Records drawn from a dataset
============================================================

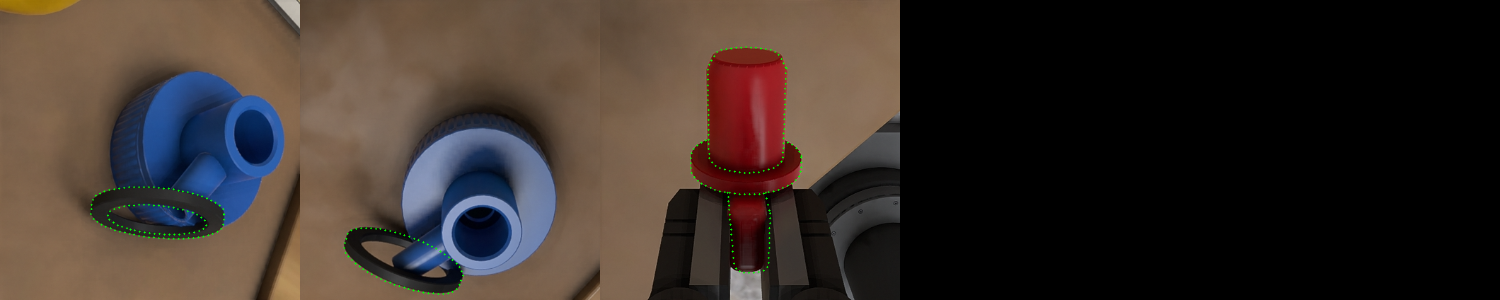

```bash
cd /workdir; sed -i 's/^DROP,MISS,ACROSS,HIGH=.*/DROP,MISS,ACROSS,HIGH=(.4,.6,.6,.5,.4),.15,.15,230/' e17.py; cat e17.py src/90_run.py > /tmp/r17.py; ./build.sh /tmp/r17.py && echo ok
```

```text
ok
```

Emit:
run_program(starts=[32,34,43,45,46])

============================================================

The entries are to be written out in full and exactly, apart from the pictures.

```bash
cd /workdir; sed -i 's/^DROP,MISS,ACROSS,HIGH=.*/DROP,MISS,ACROSS,HIGH=(.4,.6,.6,.5,.4),.15,.15,230/' e17.py; cat e17.py src/90_run.py > /tmp/r17.py; ./build.sh /tmp/r17.py && echo ok
```

```text
ok
```

Emit:
run_program(starts=[32,34,43,45,46])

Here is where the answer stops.